TCP/IP networking relies on IP addresses mapped to a machine to facilitate routing through the Border Gateway Protocol ( BGP). This mapping is usually done through the DNS, which maps human-readable names ("cats.com") to IP addresses. Service centric networks are an alternative/extension to DNS, where the host maintains their own table of mappings from service names to tuples of IP address and port number, but with additional capabilities to control the routing of data. This additional flexibility is usually referenced in the literature as separating the control plane and data plane.

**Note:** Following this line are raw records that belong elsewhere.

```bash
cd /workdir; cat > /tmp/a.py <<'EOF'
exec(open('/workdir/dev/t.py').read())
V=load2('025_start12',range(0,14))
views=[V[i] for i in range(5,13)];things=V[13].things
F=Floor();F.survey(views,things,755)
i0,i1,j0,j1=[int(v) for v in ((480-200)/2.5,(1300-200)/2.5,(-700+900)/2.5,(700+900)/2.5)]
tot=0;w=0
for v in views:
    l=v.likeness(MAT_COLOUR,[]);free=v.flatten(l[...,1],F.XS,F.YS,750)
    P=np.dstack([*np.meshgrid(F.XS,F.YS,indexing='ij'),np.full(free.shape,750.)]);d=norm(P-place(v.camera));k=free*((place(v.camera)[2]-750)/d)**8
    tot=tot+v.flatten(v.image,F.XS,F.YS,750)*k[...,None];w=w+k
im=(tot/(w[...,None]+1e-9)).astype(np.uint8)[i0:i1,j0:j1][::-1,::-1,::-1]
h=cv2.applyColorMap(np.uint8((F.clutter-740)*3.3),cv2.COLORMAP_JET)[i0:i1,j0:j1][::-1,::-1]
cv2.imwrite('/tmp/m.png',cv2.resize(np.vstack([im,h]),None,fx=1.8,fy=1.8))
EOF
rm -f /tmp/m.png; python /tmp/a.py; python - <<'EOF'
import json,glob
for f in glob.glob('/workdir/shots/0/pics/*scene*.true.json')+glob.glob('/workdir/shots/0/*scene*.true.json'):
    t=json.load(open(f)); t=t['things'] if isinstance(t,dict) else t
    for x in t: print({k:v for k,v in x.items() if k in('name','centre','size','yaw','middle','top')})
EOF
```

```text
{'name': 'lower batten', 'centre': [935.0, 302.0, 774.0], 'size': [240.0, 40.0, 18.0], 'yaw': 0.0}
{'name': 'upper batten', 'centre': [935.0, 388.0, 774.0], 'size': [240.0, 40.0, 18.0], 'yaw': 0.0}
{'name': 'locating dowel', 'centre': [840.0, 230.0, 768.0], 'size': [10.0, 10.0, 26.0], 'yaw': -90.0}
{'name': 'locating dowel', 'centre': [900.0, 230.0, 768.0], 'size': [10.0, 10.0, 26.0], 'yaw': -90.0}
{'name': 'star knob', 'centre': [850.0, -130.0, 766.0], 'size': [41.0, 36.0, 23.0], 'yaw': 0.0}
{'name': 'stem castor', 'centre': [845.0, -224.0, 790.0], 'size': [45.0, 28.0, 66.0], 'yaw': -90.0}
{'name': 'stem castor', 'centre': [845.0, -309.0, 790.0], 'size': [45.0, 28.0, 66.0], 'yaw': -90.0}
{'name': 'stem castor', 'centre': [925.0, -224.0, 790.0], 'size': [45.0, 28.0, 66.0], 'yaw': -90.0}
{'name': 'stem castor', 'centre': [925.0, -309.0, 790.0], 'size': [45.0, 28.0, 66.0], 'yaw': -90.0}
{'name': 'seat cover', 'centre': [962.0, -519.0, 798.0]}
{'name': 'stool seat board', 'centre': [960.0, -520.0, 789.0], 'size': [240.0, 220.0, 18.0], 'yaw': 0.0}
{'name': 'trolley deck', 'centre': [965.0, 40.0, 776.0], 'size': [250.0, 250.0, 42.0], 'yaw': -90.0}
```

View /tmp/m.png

The key advantage provided by this is additional flexibility in dynamically modifying the service table compared to DNS. Our discussion of service centric networking is based on the Serval paper here.
In service centric networks, the control plane is the mechanism used to configure routes in the network, and also to configure the path that a payload may take through the network. Once the route for a payload has been established through the control plane, the payload is said to move through the data plane to the target based on the established configuration. The reason for this separation is that control and configuration of the network is itself distributed, and requires communication channels of their own.
One way this control/data plane split is achieved is to use a host maintained service table as an intermediary between the control plane and data plane: routing decisions in the data plane are made using rules that are listed in the service table, but the value of these routing rules is managed independently by a local daemon running on each node in the network.
Something that we can do with this control/data plane split is called 'late binding'. In DNS any peer that is looked up must already have a bound IP address in the DNS table. This is called early binding, because the IP address of the peer is explicitly written in the DNS table. With the service table, when a connect is called, the IP address of the peer can actually be discovered dynamically, by routing the initial packet of the connection through the network, to find a peer that supports the service. After the peer is found, the peer can open a connection directly to the host, and the connection is now established. This approach, for example, allows us to implement a load balanced network without a load balancer.
Payloads moving in the data plane have an additional layer of encapsulation between the addressing headers used to facilitate network forwarding, and the headers use to identify the protocol that is being communicated. This additional information consists of a source and destination 'flow' identifier, the transport protocol that is being used, a series of sequence and acknowledgement numbers, and a service identifier for communication. We can distribute a payload over multiple flows to and from the peer as necessary.
Our use case for service centric networks is to allow for finer control and addressing in a microservice infrastructure (more so than in DNS), and being able to change the location of such services on the fly. We would also like to make use of features implicit in the transport protocol that is chosen for a flow, that allow us to migrate live peers to a new location, and reattaching any open flows in a way that is transparent to the end user.